A computer’s BIOS—Basic Input/Output System—kicks in when the machine powers up. It initializes the various hardware components of a server and loads its operating system. Infecting the BIOS allows a hacker to work mischief on a byte box before its defenses are up and running.
Malware targeting a BIOS has been relatively rare. In 1998, for instance, the Chernobyl virus was found attacking BIOS’s in Windows machines, corrupting it and wiping all the data on the computers.
But concern over it has been growing, fed by a demonstration by researchers in 2009 of how to inject code into any unsigned firmware and the discovery last year of Mebromi, a BIOS-infecting rootkit that alters the Master Boot Record in a PC. Those worries have been fanned further by the appearance of super malware programs like Stuxnet, Duqu, Flame and Gauss.

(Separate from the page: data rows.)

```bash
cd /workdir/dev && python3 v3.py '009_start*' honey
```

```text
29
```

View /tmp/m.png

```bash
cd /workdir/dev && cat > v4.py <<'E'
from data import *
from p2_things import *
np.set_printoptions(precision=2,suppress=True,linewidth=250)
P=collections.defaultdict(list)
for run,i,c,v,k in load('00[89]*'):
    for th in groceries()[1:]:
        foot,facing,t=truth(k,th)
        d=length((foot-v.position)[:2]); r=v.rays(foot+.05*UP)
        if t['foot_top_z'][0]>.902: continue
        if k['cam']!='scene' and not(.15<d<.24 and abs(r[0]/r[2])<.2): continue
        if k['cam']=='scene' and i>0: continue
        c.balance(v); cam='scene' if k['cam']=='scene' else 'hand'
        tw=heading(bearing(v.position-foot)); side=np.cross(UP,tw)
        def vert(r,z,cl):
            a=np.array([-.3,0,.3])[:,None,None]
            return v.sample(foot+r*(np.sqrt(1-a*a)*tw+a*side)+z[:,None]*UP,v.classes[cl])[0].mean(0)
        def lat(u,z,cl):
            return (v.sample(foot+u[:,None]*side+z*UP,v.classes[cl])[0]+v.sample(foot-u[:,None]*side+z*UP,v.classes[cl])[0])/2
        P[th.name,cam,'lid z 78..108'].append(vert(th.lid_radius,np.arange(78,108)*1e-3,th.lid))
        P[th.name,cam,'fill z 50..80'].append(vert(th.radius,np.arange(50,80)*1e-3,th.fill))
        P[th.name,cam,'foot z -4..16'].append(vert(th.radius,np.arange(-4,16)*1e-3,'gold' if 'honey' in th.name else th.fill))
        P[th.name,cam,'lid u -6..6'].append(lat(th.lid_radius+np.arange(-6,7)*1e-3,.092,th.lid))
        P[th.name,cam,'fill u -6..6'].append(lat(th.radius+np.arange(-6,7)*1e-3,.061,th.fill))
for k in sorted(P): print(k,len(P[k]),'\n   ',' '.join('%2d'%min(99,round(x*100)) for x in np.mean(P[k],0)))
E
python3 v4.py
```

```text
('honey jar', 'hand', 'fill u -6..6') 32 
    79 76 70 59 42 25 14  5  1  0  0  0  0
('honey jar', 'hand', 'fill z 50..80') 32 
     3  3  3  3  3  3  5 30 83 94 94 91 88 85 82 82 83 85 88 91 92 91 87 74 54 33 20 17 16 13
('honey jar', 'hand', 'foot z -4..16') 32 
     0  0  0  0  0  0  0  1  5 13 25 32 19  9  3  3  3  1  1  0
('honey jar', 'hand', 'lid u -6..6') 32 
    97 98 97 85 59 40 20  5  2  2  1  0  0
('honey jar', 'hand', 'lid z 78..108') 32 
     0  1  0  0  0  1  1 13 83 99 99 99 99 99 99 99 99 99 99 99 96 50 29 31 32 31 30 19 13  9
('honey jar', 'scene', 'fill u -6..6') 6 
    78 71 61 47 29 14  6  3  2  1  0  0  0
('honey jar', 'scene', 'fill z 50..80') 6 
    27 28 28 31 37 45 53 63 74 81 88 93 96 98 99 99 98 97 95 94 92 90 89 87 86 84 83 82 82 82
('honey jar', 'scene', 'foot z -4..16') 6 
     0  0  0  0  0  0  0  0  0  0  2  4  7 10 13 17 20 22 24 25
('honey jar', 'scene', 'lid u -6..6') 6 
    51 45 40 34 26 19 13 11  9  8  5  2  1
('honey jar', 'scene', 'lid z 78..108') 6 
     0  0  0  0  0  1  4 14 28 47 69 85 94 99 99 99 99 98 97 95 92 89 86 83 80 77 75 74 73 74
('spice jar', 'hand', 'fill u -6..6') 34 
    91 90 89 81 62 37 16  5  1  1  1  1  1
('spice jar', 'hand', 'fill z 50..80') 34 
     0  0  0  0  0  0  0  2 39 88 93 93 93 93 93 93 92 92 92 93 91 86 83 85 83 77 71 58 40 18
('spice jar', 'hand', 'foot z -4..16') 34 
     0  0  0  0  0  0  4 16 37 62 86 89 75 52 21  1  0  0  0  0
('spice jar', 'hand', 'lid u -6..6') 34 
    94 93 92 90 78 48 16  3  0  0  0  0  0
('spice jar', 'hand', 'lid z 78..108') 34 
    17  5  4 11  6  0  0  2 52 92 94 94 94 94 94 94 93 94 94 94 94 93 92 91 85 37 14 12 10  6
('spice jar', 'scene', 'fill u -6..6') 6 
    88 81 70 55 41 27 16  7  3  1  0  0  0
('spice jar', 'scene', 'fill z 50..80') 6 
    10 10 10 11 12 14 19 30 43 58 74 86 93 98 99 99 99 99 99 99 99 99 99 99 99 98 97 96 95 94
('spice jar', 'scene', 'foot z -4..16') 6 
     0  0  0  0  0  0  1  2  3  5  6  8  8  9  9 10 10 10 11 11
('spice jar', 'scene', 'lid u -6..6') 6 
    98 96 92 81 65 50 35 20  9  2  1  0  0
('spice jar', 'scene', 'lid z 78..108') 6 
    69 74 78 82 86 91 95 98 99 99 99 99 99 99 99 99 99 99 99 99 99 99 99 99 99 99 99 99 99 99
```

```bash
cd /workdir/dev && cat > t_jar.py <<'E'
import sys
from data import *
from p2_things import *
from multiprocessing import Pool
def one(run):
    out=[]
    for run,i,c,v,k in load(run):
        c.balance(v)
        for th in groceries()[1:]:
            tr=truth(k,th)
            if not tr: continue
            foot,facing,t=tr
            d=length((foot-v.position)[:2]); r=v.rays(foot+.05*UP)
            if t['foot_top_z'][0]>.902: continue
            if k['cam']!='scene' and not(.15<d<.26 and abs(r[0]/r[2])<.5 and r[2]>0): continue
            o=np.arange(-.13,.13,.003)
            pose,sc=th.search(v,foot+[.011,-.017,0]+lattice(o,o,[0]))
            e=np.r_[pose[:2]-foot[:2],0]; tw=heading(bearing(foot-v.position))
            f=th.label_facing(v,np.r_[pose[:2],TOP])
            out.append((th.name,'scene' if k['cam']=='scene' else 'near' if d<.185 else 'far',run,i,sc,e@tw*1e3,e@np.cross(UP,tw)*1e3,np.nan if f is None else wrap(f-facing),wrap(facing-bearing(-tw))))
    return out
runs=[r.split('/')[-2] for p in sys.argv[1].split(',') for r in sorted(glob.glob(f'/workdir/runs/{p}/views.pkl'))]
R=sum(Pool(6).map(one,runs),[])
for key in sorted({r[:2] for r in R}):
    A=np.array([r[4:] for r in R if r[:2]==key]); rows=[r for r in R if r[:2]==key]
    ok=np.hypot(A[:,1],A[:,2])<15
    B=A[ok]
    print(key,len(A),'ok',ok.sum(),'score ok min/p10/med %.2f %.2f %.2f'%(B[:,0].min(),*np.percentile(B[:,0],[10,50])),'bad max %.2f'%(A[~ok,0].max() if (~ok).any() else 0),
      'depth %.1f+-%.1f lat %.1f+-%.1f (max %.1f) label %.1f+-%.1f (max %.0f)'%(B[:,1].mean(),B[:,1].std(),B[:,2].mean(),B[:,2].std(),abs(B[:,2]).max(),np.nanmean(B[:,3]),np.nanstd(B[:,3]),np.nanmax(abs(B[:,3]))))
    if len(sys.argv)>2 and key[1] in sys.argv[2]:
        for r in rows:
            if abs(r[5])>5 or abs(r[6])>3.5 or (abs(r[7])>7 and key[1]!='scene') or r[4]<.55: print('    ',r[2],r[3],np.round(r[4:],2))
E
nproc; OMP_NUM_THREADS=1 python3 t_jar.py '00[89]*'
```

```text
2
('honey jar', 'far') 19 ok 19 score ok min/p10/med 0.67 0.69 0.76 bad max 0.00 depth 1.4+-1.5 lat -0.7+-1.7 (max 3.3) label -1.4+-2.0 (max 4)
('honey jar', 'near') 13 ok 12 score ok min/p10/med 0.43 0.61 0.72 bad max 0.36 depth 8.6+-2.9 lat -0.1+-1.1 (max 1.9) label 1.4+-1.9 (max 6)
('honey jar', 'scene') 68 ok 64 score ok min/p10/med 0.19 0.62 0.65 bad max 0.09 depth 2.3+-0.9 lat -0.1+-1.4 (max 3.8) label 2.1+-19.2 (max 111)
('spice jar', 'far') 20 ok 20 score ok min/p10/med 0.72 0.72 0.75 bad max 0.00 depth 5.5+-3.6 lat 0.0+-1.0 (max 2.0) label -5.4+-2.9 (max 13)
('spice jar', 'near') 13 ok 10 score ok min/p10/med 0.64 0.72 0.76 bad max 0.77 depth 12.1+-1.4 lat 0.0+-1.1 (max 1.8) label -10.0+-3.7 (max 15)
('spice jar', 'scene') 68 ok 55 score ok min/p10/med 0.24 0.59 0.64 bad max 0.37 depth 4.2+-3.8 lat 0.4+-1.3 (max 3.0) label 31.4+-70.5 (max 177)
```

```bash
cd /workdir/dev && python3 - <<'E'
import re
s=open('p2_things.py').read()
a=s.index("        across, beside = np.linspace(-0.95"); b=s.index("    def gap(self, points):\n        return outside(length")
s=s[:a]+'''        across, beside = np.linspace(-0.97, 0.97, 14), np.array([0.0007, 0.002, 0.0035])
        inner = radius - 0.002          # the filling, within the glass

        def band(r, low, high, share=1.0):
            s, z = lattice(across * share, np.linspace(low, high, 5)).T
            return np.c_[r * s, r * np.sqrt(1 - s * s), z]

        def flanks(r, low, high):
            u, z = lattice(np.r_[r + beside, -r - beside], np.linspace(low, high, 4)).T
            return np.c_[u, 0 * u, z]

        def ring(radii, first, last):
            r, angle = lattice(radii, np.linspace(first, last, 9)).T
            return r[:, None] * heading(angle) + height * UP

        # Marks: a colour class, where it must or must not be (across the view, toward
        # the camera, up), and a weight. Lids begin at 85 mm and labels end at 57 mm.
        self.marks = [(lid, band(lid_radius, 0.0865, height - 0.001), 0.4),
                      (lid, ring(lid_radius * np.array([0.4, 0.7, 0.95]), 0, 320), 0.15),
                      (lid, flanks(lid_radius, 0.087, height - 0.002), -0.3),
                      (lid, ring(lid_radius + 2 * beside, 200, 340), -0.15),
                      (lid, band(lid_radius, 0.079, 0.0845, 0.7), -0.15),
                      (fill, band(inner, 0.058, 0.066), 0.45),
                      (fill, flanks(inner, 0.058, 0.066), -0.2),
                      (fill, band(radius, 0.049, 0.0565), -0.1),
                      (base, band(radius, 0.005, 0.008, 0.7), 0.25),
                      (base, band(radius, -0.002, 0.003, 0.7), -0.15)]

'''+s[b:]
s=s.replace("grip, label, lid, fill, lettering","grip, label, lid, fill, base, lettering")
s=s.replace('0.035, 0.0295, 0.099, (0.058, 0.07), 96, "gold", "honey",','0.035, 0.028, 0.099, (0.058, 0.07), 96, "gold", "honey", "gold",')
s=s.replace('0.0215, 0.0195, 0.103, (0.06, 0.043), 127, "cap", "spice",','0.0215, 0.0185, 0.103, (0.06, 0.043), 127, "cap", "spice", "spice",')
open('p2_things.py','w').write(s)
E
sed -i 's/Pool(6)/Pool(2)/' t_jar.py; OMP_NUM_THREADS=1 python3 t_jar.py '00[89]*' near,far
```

Last year, the United States’ oldest physical science laboratory—the National Institute of Standards and Technology (NIST)—made recommendations to makers of PCs to make their BIOS’s more secure. Now it’s doing the same for servers.
The agency has drafted some guidelines [PDF] for securing the BIOS’s in servers and it’s asking interested parties to comment on them by September 14.
Servers are a different animal than PC’s, according to the author of the proposed guidelines, Andrew Regenscheid, a math researcher and project leader at NIST’s Computer Security Division. “While laptop and desktop computers have largely converged on a single architecture for system BIOS, server class systems have a more diverse set of architectures, and more mechanisms for updating or modifying the system BIOS,” he said in a statement.
What’s more, the guidelines point out that many servers contain service processors that perform a variety of management functions that may include BIOS updates. Service processors are specialized microcontrollers that provide administrators with an interface to manage a host server.
They may also implement multiple ways for updating a BIOS. The update process is a juicy target for intruders because it’s a point where the BIOS’s firmware is routinely modified.
The proposed guidelines outline best practices for securing the BIOS updating process in servers. They focus on four areas:
- Authenticating an update through the use of digital signatures;
- Creating an optional secure local update mechanism, which requires that an administrator be physically present at the machine in order to install BIOS images without authentication;
- Deploying firmware integrity protections to prevent unintended or malicious modification of the BIOS outside the authenticated BIOS update process; and
- Incorporating non-bypassability features to ensure that there are no mechanisms that allow the system processor or any other system component to bypass the BIOS protections.
“Unauthorized modification of BIOS firmware by malicious software constitutes a significant threat because of the BIOS’s unique and privileged position within the PC architecture,” the guidelines noted. “Malicious BIOS modification could be part of a sophisticated, targeted attack on an organization—either a permanent denial of service or a persistent malware presence.”